Он изменился не меньше, чем все остальные. Вытянулся, стал будто тверже и прочней. А в один из дней, когда жизнь в Эймурдине уже казалась привычной и размеренной, Патрик принес ему новые «доспехи»... Только от доспехов там уже почти ничего и не было: ноги мальчишки настолько окрепли и приноровились к движению, что им больше не требовалась столь мощная поддержка – теперь хватало лишь легкой системы из кожаных ремней и нескольких металлических креплений в самых слабых местах. Айне это казалось чудом, но Патрик в ответ на ее восторги лишь плечами пожал: «На самом деле, милая, ему не нужно вообще ничего... Однажды он поймет это и снова сможет бегать, как все мы. Нужно только время».
1
Меня разбудил ветер.
Глаза распахнулись сами собой, и я услышал, как сильно и ровно стучит мое сердце.
Так же сильно и ровно, как дул этот поток воздуха с северо-востока.

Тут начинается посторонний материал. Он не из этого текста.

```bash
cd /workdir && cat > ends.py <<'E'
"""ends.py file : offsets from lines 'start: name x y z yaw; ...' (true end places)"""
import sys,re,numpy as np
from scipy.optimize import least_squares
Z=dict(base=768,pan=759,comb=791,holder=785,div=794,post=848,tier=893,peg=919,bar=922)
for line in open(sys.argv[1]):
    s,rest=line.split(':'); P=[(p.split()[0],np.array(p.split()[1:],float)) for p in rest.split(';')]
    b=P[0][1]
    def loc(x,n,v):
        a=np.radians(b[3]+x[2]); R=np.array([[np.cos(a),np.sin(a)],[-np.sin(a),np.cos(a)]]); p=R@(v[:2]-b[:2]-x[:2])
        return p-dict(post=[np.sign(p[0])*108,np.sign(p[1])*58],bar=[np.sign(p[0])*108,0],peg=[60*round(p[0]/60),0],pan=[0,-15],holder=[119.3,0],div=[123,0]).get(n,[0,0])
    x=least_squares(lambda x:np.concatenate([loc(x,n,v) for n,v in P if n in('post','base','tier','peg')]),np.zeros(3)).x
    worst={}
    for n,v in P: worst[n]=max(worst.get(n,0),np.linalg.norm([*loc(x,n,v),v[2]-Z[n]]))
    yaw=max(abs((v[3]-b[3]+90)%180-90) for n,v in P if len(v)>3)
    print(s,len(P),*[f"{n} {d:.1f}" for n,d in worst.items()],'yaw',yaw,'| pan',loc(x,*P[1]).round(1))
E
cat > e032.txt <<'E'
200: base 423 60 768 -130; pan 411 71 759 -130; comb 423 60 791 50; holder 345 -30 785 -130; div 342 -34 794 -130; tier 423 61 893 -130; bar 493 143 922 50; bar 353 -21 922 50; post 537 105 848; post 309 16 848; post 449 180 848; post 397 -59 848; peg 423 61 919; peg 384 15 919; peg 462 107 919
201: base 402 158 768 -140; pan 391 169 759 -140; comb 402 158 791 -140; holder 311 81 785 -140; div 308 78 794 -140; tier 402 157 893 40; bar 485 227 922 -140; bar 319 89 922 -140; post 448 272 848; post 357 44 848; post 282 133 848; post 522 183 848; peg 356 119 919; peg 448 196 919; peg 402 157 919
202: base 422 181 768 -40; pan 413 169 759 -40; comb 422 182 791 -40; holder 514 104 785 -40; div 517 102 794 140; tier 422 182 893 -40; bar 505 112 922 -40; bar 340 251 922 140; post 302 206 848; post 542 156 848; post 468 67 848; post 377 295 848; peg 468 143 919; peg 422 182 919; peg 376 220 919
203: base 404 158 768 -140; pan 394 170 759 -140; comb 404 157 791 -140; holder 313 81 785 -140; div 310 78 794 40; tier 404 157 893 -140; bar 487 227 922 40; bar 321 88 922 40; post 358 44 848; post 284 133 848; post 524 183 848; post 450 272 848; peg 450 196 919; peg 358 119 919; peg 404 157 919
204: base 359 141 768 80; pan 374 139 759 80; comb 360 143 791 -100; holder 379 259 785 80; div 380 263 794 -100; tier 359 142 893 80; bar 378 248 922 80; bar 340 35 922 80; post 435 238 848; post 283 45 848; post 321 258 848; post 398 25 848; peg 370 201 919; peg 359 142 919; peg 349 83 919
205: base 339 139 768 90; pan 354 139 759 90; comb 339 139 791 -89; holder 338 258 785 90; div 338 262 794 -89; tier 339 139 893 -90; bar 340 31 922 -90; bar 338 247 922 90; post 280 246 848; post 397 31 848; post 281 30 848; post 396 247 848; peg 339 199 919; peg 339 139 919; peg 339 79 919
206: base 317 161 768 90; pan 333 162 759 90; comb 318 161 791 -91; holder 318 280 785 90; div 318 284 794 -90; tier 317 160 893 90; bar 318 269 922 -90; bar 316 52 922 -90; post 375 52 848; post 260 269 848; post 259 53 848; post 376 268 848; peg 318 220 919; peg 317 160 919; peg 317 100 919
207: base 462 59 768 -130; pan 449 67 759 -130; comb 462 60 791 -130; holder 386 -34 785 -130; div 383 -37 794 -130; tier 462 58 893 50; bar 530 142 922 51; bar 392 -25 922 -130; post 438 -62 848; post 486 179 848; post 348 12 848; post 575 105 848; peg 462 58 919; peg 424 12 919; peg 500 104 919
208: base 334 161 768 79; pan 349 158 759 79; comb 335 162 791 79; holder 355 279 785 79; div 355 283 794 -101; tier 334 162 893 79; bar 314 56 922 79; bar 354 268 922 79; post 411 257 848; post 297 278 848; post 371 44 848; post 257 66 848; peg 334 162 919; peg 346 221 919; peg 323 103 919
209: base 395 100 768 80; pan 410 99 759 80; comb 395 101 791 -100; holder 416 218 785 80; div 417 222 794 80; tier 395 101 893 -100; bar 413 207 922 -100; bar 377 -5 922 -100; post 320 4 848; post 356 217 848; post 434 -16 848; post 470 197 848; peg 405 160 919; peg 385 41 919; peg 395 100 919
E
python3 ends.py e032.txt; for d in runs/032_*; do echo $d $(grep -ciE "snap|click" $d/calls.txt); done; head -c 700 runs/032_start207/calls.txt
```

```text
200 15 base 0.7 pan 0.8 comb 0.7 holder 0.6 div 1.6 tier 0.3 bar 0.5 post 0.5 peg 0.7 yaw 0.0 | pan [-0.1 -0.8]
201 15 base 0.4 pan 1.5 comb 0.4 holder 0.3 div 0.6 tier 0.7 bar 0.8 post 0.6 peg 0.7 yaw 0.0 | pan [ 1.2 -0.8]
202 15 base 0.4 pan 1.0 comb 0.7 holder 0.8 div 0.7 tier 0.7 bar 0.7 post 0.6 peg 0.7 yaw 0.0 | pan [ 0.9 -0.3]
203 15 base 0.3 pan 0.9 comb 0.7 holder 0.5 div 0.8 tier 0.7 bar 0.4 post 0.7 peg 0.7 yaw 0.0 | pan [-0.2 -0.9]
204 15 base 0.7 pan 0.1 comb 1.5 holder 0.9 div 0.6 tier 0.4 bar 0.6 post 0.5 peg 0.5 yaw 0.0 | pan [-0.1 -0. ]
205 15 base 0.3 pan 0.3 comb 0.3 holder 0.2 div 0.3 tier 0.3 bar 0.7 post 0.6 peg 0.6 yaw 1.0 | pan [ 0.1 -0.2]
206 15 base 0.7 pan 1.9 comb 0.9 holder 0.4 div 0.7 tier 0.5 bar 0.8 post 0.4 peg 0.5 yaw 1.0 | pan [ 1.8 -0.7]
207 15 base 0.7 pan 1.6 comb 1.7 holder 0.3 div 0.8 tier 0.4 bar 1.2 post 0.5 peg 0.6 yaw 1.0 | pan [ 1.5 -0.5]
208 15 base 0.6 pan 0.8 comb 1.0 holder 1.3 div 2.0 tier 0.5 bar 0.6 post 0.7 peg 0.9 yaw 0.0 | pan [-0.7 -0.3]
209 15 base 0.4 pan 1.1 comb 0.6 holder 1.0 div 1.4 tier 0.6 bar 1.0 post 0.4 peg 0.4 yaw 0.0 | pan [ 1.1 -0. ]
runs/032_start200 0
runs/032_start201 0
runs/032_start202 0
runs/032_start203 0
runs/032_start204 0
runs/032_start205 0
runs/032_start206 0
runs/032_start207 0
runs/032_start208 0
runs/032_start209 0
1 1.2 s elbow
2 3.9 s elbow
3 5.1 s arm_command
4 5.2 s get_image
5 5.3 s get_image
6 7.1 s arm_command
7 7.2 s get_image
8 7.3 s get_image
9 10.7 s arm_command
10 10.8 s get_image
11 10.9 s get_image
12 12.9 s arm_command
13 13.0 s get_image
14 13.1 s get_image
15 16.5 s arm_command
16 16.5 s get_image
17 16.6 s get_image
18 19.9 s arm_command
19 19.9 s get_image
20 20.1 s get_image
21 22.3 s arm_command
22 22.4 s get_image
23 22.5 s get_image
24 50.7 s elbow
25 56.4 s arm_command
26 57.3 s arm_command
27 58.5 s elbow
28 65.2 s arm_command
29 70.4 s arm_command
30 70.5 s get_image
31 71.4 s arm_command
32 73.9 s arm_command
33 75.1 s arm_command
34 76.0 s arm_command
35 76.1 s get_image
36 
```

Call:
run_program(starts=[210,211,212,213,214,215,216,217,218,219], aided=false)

Он свистел за окном, предвещая скорую зиму. Здесь, на юге, темная сторона года никогда не ощущалась так, как в Золотой гавани, но все-таки прохлада уже коснулась земли, и выходить наружу без плаща или хорошего дублета больше не хотелось. Я и не выходил. Однако теперь тугое пение ветра за окном говорило о том, что период подъемов на вершину башни подошел к концу. Погода изменилась. Что ж... я ждал этого. Последний урожай был собран, последние свадьбы сыграны, вино разлито по бутылкам, а мясо скручено в колбасы. Осень подошла к своему концу. Наступала пора самых длинных ночей и самых ярких свечей.